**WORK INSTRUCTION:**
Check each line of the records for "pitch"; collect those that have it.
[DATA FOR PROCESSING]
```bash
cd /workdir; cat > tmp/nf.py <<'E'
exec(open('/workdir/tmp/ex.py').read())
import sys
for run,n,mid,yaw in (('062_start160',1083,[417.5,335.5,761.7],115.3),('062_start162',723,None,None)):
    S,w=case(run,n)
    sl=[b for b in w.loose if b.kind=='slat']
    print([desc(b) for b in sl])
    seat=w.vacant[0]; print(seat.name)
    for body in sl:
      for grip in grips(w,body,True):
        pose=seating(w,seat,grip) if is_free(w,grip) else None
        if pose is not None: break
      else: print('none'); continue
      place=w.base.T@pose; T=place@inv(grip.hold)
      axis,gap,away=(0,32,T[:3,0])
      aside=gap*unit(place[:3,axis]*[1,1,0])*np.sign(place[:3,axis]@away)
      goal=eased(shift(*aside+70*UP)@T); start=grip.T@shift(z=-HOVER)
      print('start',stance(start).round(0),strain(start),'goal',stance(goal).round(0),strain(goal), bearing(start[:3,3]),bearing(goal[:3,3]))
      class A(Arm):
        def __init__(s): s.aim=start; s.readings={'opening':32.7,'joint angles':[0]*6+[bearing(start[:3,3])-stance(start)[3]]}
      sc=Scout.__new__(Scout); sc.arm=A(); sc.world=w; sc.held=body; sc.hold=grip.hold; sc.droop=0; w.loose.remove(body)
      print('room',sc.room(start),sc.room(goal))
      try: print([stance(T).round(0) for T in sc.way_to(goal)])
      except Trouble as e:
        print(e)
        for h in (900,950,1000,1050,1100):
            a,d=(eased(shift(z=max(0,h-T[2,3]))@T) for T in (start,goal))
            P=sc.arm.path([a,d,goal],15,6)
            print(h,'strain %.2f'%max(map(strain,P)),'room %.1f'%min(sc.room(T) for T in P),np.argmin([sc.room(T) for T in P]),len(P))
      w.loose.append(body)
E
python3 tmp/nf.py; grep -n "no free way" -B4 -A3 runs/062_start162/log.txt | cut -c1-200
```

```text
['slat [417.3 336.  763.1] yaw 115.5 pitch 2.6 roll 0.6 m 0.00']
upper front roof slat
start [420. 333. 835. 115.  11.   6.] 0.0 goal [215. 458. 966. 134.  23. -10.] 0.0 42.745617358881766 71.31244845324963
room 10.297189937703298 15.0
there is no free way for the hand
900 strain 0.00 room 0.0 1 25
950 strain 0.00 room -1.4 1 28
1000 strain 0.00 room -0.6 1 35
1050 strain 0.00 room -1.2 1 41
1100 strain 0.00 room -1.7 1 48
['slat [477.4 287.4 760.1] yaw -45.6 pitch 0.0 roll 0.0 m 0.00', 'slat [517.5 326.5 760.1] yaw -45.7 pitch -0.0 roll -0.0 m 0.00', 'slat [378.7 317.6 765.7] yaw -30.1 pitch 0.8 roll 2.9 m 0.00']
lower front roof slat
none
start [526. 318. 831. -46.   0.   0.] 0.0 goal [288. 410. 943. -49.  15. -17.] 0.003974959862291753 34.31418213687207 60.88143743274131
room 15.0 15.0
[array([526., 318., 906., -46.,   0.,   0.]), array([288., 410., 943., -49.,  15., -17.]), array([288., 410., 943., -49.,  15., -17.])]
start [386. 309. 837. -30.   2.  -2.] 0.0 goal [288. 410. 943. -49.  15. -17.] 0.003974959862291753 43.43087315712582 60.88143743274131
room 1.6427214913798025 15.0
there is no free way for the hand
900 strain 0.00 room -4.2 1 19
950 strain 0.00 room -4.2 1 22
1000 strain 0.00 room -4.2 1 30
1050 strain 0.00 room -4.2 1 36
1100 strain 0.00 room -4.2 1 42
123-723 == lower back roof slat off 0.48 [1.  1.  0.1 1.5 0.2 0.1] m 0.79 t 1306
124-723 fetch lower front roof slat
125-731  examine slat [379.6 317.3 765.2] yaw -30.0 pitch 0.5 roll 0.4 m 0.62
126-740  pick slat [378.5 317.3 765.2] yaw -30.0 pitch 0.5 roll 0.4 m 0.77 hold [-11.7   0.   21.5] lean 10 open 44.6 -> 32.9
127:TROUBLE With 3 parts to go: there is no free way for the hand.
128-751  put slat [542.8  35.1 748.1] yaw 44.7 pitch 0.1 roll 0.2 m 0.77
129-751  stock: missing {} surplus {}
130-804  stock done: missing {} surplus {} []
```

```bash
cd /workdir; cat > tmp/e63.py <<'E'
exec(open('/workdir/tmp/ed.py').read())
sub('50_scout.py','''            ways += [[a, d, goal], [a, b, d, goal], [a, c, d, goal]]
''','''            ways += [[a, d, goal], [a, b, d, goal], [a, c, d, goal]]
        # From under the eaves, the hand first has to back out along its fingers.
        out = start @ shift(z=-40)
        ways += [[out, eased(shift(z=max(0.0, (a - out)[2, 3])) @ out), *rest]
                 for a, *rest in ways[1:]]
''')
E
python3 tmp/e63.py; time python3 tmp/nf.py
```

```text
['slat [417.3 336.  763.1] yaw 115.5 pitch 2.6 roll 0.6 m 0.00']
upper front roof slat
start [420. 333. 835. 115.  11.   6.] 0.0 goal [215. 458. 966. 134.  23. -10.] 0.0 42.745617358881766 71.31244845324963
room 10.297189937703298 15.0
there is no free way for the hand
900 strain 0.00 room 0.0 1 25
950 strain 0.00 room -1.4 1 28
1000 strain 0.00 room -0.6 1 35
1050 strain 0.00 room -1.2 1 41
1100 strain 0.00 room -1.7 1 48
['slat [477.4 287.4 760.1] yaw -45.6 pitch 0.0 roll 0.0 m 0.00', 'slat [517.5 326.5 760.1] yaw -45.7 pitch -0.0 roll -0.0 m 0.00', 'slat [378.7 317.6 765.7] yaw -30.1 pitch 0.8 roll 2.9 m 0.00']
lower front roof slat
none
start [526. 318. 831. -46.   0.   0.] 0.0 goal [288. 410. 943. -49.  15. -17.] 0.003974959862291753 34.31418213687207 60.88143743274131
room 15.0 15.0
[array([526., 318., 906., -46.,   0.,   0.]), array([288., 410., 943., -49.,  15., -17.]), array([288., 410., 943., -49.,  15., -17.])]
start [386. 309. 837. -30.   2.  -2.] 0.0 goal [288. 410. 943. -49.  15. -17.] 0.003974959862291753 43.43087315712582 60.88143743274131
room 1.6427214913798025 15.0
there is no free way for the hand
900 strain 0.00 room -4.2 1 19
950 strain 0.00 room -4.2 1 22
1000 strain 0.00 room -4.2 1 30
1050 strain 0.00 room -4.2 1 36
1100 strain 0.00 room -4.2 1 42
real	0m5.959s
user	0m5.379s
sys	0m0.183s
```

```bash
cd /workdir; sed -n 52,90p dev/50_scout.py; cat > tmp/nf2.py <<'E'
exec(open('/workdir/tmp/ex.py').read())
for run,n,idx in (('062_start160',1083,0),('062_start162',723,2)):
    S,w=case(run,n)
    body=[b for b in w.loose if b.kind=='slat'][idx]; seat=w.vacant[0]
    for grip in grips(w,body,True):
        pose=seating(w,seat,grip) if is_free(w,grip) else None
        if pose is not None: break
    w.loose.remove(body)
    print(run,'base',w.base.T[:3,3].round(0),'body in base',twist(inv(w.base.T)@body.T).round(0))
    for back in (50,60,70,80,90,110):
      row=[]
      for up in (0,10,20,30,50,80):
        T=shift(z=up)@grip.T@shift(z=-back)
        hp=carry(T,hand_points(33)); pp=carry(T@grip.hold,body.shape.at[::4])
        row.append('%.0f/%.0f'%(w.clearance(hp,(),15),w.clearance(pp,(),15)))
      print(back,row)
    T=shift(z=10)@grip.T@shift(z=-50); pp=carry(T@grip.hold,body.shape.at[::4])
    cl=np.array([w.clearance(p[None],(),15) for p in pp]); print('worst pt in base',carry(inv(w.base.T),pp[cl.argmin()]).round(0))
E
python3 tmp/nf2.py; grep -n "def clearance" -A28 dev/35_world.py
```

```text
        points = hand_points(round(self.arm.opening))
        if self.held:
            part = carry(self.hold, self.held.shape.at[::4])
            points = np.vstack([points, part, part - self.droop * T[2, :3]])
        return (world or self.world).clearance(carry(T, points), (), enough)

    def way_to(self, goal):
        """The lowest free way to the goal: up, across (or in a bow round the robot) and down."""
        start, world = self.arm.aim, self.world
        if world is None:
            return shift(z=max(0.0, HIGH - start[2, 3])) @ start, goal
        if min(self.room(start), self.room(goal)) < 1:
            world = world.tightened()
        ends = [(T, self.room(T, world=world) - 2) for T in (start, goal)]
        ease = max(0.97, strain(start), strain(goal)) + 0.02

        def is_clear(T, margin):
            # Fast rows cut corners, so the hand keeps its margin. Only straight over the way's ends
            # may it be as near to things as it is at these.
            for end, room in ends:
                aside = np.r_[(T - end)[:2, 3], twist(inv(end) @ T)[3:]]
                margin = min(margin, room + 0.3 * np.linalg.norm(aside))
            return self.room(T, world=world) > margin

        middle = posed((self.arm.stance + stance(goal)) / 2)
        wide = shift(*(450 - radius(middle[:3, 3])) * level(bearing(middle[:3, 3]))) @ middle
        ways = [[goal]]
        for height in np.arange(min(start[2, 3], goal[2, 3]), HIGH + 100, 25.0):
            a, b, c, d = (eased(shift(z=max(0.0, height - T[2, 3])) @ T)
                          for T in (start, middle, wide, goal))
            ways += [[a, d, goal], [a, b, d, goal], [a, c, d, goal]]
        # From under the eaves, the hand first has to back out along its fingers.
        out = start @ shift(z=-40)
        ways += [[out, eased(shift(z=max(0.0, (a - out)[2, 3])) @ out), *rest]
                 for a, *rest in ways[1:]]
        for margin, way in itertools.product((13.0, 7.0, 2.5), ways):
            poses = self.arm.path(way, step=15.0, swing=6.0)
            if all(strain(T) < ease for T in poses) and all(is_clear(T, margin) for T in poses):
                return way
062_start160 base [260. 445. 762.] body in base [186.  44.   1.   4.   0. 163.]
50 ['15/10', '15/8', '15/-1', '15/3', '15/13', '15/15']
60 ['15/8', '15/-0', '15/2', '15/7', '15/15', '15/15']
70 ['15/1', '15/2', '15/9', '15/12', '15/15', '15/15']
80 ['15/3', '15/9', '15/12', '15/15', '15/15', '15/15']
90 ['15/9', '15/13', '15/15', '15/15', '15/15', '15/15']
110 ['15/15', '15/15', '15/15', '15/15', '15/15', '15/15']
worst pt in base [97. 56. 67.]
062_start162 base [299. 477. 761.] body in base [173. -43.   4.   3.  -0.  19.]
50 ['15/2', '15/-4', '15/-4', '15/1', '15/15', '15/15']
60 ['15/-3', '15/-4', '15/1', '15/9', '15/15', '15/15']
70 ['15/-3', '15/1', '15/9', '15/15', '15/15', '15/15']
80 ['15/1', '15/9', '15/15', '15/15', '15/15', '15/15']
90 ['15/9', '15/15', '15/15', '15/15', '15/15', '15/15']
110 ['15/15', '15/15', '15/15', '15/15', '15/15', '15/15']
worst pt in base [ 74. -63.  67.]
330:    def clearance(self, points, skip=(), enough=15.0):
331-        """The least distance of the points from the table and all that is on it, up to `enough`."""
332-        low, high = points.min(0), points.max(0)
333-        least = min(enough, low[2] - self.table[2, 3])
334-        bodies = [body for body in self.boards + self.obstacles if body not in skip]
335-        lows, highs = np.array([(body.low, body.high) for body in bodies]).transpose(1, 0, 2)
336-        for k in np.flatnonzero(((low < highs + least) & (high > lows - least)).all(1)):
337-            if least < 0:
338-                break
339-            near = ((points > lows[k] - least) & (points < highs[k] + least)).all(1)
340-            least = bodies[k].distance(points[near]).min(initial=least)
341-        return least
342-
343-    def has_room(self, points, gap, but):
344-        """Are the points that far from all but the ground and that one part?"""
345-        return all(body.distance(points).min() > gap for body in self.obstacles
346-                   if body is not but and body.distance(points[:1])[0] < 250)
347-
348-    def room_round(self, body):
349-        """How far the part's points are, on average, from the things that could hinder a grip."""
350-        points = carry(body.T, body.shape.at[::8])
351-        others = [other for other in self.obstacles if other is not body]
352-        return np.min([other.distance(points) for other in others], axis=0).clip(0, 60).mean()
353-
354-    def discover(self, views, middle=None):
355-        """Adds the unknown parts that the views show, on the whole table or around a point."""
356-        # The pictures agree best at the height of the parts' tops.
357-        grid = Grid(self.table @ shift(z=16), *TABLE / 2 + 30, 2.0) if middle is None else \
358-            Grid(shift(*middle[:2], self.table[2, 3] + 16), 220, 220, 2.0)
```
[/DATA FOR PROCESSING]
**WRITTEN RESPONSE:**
['slat [417.3 336.  763.1] yaw 115.5 pitch 2.6 roll 0.6 m 0.00']
['slat [477.4 287.4 760.1] yaw -45.6 pitch 0.0 roll 0.0 m 0.00', 'slat [517.5 326.5 760.1] yaw -45.7 pitch -0.0 roll -0.0 m 0.00', 'slat [378.7 317.6 765.7] yaw -30.1 pitch 0.8 roll 2.9 m 0.00']
125-731  examine slat [379.6 317.3 765.2] yaw -30.0 pitch 0.5 roll 0.4 m 0.62
126-740  pick slat [378.5 317.3 765.2] yaw -30.0 pitch 0.5 roll 0.4 m 0.77 hold [-11.7   0.   21.5] lean 10 open 44.6 -> 32.9
128-751  put slat [542.8  35.1 748.1] yaw 44.7 pitch 0.1 roll 0.2 m 0.77
['slat [417.3 336.  763.1] yaw 115.5 pitch 2.6 roll 0.6 m 0.00']
['slat [477.4 287.4 760.1] yaw -45.6 pitch 0.0 roll 0.0 m 0.00', 'slat [517.5 326.5 760.1] yaw -45.7 pitch -0.0 roll -0.0 m 0.00', 'slat [378.7 317.6 765.7] yaw -30.1 pitch 0.8 roll 2.9 m 0.00']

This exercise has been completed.